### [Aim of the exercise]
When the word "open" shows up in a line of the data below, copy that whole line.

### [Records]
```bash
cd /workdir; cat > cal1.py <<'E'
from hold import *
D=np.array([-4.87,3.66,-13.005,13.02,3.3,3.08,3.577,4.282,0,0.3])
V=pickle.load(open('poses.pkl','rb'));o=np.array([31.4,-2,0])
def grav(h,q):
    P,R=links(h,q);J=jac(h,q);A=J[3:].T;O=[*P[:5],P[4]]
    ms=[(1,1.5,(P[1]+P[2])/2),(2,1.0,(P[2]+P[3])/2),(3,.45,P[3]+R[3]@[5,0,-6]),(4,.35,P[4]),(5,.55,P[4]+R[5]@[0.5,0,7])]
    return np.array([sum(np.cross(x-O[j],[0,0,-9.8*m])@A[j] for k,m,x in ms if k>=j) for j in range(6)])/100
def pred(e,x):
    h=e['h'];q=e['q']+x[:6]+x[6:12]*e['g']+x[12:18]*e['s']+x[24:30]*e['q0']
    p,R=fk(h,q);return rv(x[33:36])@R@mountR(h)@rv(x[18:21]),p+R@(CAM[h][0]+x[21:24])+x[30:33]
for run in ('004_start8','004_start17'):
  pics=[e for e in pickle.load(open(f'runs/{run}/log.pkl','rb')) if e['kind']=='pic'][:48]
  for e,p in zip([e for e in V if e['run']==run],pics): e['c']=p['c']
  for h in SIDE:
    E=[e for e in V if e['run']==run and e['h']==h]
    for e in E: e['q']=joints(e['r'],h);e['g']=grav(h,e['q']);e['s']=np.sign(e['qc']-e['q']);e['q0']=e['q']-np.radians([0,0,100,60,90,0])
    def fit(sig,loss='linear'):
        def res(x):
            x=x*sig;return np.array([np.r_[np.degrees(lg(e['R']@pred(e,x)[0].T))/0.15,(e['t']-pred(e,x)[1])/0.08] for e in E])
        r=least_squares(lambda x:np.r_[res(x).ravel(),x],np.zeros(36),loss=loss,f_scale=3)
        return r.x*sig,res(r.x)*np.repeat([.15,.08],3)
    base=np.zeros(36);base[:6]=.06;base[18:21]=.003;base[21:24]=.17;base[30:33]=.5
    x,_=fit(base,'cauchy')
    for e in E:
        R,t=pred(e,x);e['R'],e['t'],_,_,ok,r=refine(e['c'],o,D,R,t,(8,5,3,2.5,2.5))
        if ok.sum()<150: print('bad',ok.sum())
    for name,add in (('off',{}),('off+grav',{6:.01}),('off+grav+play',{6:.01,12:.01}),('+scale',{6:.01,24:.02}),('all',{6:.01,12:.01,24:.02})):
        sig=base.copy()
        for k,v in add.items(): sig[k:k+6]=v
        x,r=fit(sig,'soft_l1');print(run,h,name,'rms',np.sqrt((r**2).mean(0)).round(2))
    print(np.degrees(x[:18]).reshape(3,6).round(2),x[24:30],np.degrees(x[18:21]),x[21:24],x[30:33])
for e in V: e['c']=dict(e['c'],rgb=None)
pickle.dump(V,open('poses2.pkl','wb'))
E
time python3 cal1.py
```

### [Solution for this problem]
V=pickle.load(open('poses.pkl','rb'));o=np.array([31.4,-2,0])
  pics=[e for e in pickle.load(open(f'runs/{run}/log.pkl','rb')) if e['kind']=='pic'][:48]
pickle.dump(V,open('poses2.pkl','wb'))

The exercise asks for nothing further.